Хочу смотреть на смеющиеся детские лица

– Как вы пришли к созданию детской музыки? Это тоже было необыкновенное стечение обстоятельств?

– Это еще одно совпадение. В моей жизни много таких историй, которые невозможно объяснить с материалистической точки зрения. В 2009 году у меня было настоящее переутомление: мы перед этим несколько лет работали на износ, объехали всю страну с гастролями, и в какой-то момент у меня прямо на сцене отказали связки. После этого я извинилась перед своей группой и взяла затяжную творческую паузу. Поскольку у меня было много свободного времени, я поехала к своему другу в Щелыково – это в 600 километрах от Москвы, бывшее имение Островского. Совершенно роскошные, невероятно живописные места. Там стоит Дом актеров Малого театра. Актерам давали там участки, и их дети образовали фантастическую актерскую коммуну. Мы встречали там Новый год. Мы с другом сидели на втором этаже, а на первом как раз примерно 20 детей смотрели фильм. Фильм был смешной, захватывающий, они смеялись, и я два часа смотрела на эти детские физиономии. И вдруг я почувствовала: хочу смотреть на смеющиеся детские лица! Этот образ того, что я нахожусь напротив толпы смеющихся детей, пришел так явно, что меня это поразило.

– Как же он стал реальностью?

– Через два месяца мы случайно познакомились с Андреем Усачевым на его концерте просто потому, что Данька [Даниил, младший сын Ирины] пошел к нему за автографом с книжкой, а потом сказал: «Приходите к нам домой пить чай». И он пришел, мы разговорились. Я очень любила его песни, мы знали их много к этому моменту: у нас были пластинки, где он их исполнял под гитару.
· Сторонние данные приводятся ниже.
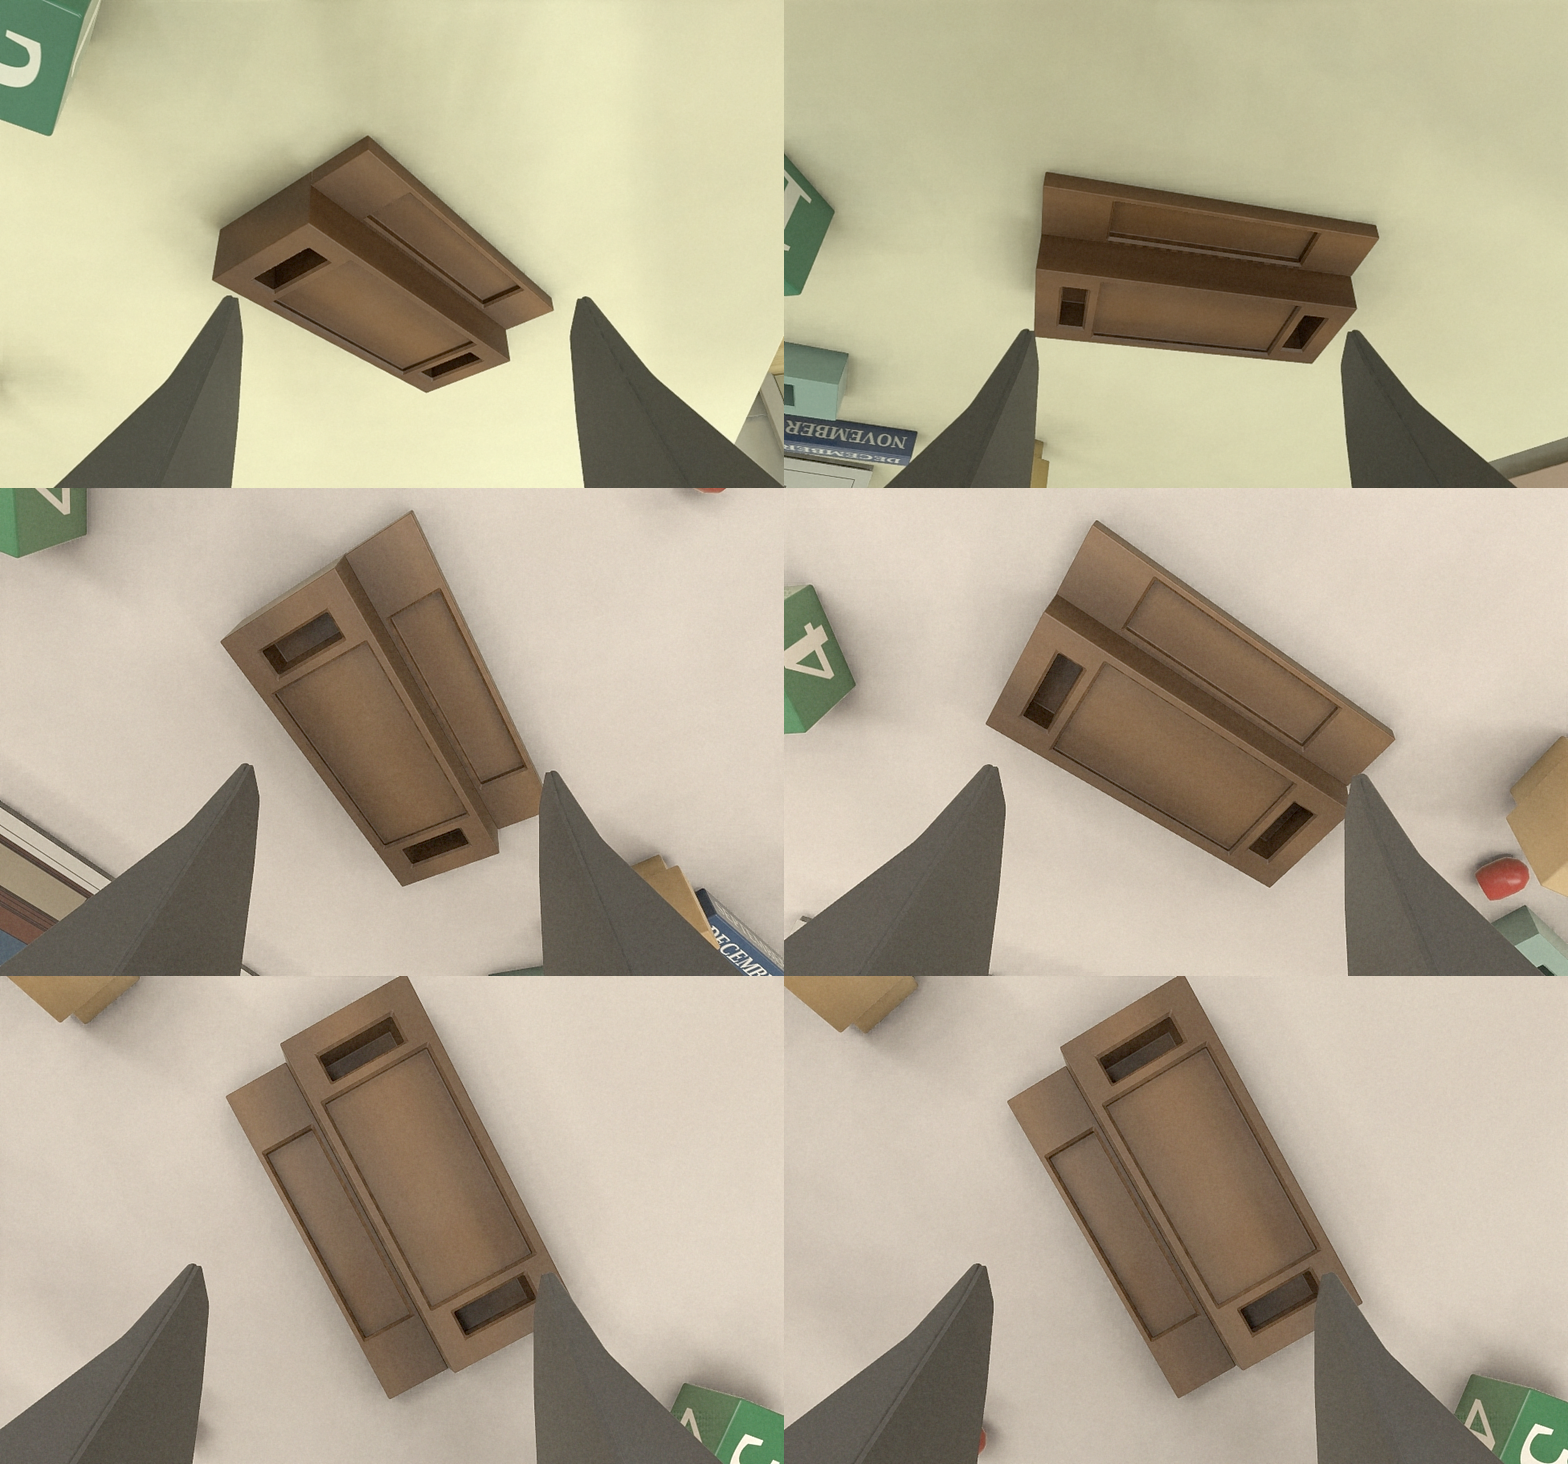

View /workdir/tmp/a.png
Я сказала ему: «Андрей, а может быть, мы сделаем такую программу, где я вам буду подпевать, а мои музыканты будут играть?» Он сказал: «Да, давайте попробуем». Уже через год у нас была пластинка. В 2012 году наша «Детская площадка № 1» получила национальную премию как лучшее детское издание года. Я как продюсер этим страшно горжусь. Вот так в моей жизни появился детский проект.

– Кажется, вы сумели заполнить очень важную нишу, ведь как таковой жанр детской песни со времен Энтина и Шаинского почти перестал развиваться. Я видела, что родители малышей оставляют сотни благодарственных отзывов на ваши альбомы.

– О, у нас прекраснейшие отзывы от родителей, причем не только от российских, а, что важно, от русскоязычных людей, которые живут в Германии, в Штатах, в Израиле. Они говорят, что для детей, которым надо сохранить язык, это очень важно.

Не кидайте спойлеров!

– А на гастроли за рубеж вы собираетесь?

– Конечно. Например, в марте мы поедем в Израиль, ведем переговоры с Канадой, Америкой, Германией. Но пока я буду выступать там со взрослой программой. Понимаете, на детские концерты невозможно сделать дорогие билеты, они должны быть доступными. Когда была презентация нашего первого альбома, я делала билеты от 400 рублей, потому что я понимаю, что наша аудитория имеет очень разные доходы и многодетные семьи должны иметь возможность прийти все вместе.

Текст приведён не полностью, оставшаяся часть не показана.